Weak global governance is partly to blame for the glaring covid disparities that now afflict the world
In an essay published in 1979 (‘Pour une morale de l’inconfort’ or ‘For an ethic of discomfort’), the French philosopher Michel Foucault posed these uncomfortable questions and an unsettling observation: “On assiste à une mondialisation de l’économie? À coup sûr. À une mondialisation des calculs politiques? Sans doute. Mais une universalisation de la conscience politique—certainement pas." These words, as translated into English by Homi Bhabha in a 2004 lecture, read: “We are witnessing a globalization of the economy? Quite possibly. A globalization of political calculations? Without a doubt. But a globalization of political consciousness—certainly not." While Foucault, who died in 1984, has recently faced allegations of sexual misconduct, and his life and work are subject to scrutiny, the questions and observation he posed about the incomplete project of globalization remain pertinent.

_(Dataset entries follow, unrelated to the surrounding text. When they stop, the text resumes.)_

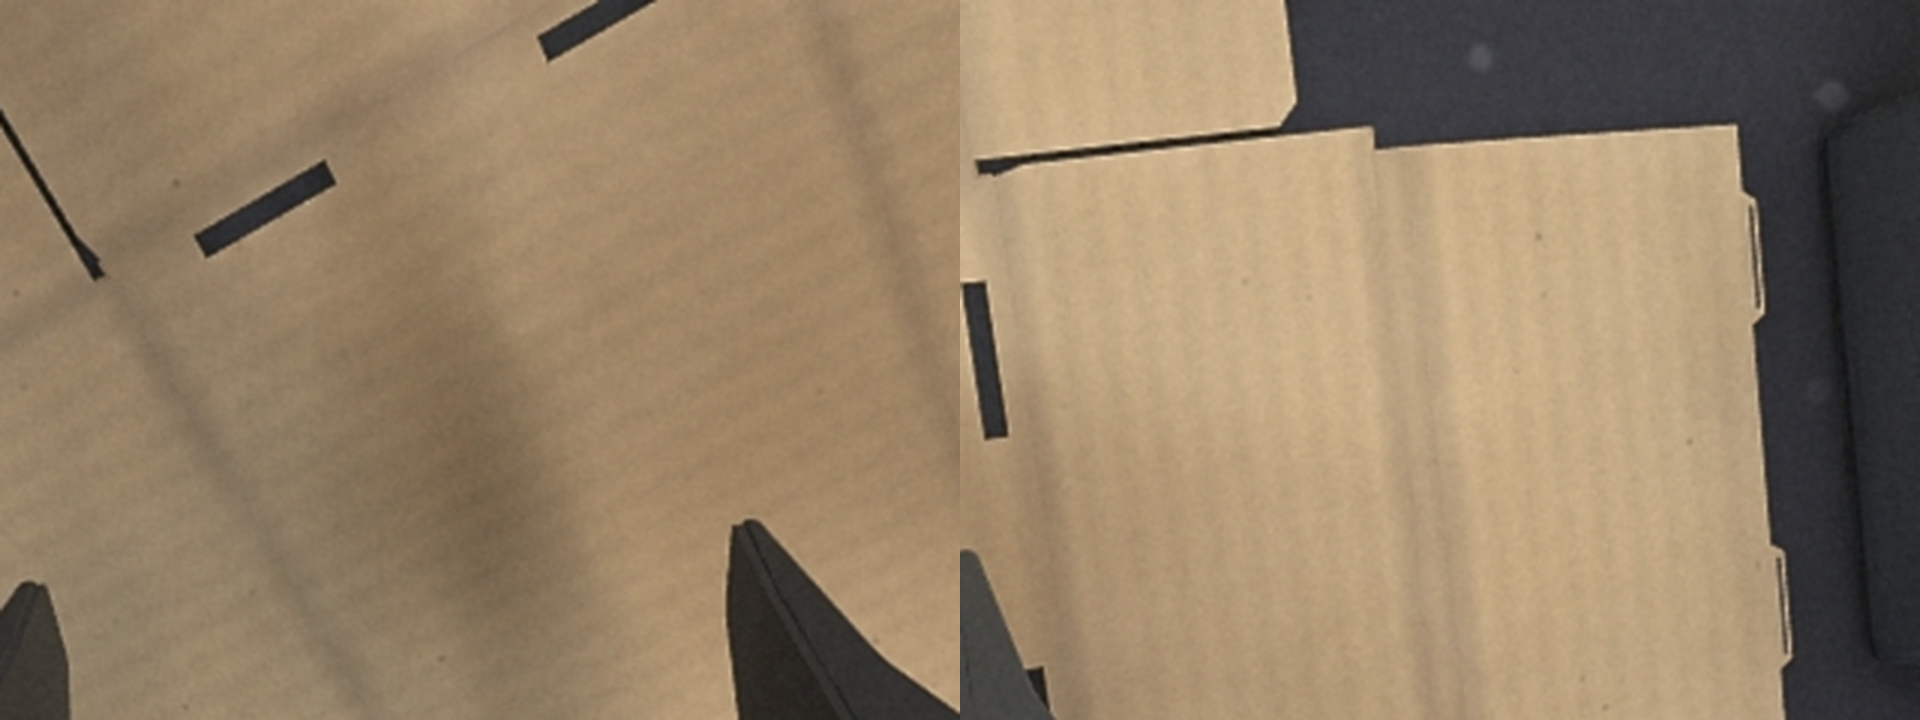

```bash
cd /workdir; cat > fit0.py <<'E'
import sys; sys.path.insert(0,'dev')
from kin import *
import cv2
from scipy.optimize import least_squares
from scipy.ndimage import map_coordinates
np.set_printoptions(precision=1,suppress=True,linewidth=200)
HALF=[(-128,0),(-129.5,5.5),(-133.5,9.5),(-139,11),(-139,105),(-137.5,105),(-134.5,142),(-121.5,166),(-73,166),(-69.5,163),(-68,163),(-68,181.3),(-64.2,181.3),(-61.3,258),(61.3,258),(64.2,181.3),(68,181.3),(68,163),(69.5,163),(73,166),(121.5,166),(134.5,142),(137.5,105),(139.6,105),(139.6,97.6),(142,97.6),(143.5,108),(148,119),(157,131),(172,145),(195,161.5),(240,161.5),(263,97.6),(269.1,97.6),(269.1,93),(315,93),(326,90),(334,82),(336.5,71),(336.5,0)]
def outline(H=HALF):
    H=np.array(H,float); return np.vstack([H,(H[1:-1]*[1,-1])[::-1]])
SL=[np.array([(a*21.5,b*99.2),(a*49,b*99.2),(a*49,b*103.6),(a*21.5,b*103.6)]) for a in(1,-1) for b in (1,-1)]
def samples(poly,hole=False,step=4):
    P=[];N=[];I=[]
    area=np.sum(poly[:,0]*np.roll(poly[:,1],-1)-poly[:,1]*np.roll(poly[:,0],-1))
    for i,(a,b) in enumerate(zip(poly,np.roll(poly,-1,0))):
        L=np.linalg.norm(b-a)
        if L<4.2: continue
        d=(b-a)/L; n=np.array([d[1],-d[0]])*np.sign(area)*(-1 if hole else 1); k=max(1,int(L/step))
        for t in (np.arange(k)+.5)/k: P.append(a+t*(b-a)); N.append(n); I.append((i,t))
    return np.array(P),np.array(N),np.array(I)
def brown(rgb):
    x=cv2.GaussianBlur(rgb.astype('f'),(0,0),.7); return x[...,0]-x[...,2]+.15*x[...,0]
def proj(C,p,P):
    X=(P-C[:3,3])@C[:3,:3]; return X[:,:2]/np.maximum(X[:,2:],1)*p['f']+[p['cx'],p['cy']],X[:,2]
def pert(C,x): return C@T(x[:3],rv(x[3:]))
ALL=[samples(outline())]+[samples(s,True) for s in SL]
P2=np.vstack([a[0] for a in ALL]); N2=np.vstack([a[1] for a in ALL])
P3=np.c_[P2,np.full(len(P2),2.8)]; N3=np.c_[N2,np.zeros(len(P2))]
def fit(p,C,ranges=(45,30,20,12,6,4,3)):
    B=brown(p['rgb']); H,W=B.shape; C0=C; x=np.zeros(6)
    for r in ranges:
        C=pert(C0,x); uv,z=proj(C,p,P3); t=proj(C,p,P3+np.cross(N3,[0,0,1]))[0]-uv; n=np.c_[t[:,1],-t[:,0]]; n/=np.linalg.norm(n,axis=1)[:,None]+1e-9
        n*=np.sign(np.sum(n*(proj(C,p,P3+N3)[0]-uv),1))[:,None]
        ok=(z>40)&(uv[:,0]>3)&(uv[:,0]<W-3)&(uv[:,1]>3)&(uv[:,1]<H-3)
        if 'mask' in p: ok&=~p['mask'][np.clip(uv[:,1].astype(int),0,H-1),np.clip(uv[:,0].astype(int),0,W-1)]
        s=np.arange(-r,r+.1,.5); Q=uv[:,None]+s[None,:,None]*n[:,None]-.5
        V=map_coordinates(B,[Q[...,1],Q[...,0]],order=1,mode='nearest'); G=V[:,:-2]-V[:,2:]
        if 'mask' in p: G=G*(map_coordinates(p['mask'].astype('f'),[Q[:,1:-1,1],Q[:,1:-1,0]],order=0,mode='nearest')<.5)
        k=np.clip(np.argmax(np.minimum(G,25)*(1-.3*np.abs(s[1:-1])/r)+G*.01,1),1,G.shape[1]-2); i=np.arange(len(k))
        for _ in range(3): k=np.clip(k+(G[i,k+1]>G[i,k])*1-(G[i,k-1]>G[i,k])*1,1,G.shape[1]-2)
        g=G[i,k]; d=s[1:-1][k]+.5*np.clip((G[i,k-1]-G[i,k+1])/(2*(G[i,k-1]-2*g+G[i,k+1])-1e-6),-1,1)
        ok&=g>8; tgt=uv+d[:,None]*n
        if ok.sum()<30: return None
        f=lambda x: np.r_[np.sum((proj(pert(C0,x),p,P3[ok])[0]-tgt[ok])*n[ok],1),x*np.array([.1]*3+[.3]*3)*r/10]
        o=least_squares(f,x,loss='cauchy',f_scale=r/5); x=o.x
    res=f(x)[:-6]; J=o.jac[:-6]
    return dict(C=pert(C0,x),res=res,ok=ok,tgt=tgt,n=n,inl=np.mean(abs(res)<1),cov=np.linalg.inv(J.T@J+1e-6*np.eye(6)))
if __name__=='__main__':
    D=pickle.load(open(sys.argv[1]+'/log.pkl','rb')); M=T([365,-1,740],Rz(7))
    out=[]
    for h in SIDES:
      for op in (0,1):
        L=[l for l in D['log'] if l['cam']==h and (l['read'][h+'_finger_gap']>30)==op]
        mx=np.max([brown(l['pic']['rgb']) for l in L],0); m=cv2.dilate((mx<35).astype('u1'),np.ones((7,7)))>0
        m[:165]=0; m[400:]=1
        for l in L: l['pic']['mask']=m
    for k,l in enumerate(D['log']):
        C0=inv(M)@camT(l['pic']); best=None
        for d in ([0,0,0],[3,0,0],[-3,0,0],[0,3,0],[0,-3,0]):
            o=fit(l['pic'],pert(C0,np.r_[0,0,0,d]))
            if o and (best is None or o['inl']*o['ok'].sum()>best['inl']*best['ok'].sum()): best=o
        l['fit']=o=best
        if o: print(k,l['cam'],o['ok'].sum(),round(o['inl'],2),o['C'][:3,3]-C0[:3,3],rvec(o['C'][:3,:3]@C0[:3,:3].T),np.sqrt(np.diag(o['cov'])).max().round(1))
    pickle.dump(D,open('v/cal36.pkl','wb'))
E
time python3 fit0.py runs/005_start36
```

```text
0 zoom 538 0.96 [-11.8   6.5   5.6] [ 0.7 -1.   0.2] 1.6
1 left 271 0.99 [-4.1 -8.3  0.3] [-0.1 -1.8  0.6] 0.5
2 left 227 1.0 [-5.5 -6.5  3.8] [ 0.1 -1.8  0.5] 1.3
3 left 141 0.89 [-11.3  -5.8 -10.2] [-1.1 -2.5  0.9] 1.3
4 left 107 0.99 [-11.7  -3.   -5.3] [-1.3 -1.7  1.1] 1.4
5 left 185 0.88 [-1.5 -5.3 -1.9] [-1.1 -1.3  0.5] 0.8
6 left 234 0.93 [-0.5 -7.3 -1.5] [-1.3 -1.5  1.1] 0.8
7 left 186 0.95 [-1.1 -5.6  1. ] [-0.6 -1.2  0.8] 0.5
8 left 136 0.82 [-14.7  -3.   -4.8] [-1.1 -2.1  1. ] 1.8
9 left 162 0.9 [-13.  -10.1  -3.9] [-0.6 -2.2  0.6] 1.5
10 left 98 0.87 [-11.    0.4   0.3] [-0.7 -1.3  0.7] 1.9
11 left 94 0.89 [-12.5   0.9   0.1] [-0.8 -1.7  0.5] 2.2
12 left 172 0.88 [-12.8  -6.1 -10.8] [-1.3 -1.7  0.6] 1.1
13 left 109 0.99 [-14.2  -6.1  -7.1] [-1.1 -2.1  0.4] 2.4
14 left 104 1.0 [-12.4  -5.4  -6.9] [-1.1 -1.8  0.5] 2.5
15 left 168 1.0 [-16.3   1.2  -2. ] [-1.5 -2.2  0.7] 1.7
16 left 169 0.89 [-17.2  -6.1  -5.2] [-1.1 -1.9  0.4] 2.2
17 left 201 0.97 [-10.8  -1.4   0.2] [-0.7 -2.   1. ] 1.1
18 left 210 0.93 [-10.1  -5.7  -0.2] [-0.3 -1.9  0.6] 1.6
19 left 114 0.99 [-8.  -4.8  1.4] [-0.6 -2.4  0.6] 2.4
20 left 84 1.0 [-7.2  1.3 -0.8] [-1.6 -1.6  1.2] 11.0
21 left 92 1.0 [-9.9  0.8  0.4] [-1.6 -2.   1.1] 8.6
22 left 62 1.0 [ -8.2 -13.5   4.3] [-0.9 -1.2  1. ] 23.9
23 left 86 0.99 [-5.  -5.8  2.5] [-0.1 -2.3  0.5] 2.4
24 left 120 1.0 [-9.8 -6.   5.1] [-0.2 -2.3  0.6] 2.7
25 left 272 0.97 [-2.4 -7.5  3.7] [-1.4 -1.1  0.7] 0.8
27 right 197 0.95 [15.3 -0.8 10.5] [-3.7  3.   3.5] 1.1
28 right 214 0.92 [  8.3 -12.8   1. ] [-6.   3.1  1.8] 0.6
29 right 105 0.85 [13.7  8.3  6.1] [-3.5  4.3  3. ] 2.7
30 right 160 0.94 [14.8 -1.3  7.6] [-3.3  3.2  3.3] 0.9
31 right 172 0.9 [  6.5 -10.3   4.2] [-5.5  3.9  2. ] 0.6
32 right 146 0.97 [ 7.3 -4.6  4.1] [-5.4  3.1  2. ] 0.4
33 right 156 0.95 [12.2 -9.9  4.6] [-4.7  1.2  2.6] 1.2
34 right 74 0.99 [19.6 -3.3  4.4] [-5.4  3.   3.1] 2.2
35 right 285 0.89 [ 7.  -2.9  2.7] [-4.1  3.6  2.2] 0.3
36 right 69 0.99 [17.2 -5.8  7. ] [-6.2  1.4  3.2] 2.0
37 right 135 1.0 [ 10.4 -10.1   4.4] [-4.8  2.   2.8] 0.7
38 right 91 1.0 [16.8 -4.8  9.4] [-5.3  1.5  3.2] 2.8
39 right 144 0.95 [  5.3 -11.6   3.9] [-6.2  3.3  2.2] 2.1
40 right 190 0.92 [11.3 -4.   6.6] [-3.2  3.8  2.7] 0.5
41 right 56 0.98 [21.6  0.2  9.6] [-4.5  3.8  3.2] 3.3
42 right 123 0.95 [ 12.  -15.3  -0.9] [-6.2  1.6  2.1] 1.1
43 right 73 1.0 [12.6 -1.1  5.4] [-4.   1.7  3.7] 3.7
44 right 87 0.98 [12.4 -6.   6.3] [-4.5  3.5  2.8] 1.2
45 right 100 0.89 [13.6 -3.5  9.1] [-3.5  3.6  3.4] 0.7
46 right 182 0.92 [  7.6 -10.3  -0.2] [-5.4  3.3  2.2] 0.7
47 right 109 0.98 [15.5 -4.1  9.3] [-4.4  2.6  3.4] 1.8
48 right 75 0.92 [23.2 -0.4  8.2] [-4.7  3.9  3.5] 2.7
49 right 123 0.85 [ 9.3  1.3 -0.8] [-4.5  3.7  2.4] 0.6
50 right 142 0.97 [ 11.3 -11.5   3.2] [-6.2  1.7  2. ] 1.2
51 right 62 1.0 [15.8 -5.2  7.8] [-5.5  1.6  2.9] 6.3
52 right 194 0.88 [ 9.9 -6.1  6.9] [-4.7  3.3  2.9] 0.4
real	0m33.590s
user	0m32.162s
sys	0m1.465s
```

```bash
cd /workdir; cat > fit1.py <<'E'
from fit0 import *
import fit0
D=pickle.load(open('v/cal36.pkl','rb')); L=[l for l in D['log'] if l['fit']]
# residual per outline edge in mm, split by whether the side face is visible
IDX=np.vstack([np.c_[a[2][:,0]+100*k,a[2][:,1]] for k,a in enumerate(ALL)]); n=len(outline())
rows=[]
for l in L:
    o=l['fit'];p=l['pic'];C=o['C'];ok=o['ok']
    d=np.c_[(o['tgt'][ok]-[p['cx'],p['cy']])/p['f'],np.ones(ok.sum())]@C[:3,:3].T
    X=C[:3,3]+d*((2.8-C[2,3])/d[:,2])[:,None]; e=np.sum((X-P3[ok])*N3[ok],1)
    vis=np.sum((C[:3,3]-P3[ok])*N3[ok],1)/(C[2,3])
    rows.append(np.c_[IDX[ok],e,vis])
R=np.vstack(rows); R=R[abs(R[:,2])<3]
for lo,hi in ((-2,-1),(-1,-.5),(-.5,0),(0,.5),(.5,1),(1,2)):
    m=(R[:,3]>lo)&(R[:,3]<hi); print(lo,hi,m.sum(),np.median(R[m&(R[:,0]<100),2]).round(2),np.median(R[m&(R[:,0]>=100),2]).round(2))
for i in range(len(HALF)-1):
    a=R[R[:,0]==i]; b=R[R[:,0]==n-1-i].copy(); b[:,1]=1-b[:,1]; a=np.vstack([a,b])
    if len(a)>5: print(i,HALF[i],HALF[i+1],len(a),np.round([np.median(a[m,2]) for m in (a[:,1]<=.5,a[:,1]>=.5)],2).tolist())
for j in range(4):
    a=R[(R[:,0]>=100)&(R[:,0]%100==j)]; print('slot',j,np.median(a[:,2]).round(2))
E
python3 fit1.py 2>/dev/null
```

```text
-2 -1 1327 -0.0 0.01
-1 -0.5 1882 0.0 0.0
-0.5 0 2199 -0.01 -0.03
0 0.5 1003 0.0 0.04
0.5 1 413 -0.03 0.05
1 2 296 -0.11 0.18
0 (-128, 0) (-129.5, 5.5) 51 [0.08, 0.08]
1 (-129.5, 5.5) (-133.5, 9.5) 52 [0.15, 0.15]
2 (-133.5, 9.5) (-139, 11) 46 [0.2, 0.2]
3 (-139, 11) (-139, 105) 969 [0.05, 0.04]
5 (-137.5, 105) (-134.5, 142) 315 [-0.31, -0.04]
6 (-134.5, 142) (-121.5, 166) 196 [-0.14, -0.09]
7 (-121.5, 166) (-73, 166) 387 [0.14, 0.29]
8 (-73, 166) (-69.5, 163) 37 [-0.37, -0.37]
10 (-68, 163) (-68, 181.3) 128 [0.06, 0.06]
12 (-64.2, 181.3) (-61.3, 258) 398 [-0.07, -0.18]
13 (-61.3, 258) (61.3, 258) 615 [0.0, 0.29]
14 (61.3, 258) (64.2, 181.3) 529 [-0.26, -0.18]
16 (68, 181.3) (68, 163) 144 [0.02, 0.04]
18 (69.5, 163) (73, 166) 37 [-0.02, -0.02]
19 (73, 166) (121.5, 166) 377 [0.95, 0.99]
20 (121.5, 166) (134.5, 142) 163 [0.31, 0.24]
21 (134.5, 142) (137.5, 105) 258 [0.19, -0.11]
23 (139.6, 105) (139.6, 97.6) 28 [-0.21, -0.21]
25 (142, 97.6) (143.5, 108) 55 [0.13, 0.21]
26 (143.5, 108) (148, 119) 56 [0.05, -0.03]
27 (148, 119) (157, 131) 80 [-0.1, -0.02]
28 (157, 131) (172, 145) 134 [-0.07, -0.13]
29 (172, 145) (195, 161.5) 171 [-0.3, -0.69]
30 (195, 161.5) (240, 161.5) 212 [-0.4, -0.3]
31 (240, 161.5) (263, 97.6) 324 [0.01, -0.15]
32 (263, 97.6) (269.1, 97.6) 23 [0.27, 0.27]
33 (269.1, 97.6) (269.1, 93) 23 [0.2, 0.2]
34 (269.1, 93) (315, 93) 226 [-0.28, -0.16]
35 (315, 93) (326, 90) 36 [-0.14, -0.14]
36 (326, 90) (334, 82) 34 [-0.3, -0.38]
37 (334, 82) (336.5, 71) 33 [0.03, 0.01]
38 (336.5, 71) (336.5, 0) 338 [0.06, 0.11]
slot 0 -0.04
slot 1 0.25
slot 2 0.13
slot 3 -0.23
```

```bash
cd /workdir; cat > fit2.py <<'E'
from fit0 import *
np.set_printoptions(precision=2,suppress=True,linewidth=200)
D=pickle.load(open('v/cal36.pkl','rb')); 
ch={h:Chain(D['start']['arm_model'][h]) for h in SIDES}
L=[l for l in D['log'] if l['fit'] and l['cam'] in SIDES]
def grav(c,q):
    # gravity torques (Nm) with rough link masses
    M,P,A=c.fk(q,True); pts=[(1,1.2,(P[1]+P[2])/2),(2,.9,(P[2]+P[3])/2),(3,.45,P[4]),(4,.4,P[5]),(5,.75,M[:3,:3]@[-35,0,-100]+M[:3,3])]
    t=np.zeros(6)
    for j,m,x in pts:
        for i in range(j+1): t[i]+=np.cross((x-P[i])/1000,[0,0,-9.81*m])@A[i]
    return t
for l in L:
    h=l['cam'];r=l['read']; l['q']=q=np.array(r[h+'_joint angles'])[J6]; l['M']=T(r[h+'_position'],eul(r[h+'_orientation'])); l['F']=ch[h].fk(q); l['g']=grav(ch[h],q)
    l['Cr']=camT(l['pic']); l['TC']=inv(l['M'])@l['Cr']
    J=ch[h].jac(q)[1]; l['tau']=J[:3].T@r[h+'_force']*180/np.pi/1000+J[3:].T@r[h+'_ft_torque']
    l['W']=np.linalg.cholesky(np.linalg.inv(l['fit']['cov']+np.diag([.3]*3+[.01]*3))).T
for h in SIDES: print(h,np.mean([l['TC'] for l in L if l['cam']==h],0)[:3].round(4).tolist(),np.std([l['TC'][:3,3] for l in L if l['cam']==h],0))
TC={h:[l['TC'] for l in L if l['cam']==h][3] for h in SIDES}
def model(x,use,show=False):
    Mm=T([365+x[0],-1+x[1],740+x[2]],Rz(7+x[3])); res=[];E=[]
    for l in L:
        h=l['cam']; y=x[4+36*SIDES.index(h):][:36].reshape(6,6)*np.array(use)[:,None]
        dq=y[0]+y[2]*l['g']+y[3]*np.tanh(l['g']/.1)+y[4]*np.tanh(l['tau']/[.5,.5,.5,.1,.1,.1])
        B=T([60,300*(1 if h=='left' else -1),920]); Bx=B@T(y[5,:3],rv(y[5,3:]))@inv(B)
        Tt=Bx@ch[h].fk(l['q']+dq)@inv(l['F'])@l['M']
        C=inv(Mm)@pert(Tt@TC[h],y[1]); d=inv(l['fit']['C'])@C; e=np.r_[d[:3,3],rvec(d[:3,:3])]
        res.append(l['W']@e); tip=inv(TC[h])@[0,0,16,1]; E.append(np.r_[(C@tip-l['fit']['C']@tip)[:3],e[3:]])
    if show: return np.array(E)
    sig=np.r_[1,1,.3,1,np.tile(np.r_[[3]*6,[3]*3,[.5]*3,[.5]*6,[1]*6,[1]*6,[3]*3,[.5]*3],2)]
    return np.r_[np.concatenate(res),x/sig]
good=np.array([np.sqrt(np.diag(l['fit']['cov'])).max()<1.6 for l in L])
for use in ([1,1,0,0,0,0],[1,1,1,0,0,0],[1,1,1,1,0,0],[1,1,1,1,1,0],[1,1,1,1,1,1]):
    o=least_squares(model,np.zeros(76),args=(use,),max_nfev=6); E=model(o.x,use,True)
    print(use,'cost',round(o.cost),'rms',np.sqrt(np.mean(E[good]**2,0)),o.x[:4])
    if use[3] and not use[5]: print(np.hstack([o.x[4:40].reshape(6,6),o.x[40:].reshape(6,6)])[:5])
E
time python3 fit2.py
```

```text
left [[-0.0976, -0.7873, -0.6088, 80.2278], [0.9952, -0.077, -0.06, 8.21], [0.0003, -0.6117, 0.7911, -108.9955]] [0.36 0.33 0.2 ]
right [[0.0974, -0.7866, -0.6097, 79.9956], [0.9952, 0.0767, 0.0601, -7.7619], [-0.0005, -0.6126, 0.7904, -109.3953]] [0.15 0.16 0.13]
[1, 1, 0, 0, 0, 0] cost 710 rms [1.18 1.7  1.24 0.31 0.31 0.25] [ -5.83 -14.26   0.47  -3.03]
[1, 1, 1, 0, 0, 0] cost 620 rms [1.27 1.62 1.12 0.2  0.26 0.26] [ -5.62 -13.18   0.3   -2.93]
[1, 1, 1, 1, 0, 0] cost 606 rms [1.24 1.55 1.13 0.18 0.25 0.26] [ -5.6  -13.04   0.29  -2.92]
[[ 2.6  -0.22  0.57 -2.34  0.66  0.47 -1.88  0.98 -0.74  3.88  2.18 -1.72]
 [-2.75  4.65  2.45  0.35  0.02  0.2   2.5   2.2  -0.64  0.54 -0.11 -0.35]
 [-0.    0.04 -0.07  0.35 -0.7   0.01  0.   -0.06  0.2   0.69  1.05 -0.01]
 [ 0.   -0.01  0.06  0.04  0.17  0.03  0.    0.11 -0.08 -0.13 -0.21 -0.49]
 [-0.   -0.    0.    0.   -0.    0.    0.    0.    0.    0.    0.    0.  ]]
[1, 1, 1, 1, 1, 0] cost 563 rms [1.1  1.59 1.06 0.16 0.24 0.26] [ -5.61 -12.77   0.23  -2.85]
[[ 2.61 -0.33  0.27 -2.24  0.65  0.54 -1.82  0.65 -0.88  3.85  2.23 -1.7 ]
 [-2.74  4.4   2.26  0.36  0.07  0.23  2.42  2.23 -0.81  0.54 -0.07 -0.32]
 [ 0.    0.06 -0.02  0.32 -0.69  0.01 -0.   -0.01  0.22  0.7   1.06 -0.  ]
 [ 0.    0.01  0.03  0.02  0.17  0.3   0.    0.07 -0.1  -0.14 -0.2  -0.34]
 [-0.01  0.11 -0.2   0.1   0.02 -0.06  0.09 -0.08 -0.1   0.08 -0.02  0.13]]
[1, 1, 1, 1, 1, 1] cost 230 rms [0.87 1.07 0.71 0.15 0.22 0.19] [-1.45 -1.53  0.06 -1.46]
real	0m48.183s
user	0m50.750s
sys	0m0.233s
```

At the very beginning of the process that we call globalization, Foucault was far ahead of his time in recognizing that globalization of the economy, and of the political calculus at the same time, was in motion. Equally, he recognized that these developments had not fostered a globalized political consciousness, and nor were they likely to. We may read Foucault as understanding that a globalized world of trade and financial flows, and the pervasive reach of multinational firms, which perhaps reached its peak in modern times just before the global financial crisis in 2007-08, had not generated a concomitant global political and social response—whether related to education, health and the environment, or inequalities of wealth, income and opportunity.
In simpler terms, a globalized economy has not engendered any correspondingly meaningful system of global governance. This has been increasingly on my mind, as the world copes with a two-speed response to the current covid pandemic. While parts of the rich world are speeding towards normalcy, much of the developing world is yet to begin a vaccination drive of much effect. For example, while the tiny British colony of Gibraltar is fully vaccinated, many poorer countries in Africa, Latin America and Asia have given a first vaccine dose to only 1-2% of their population, with almost no one having got a second dose needed for full vaccination.
Even India, with its indigenous vaccine-manufacturing capability, and a home-grown vaccine as well as a licence to make the Oxford-AstraZeneca jab, both putting it in an advantageous position over most other developing countries, is currently in the grip of a devastating second wave of the illness. While domestic policy failures played a significant role in India’s situation, it cannot be gainsaid that the proposition of vaccinating a billion people, many of them poor, in a reasonable span of time was always going to be a tall order. This is even truer for developing countries that lack India’s advantage as a large producer of vaccines.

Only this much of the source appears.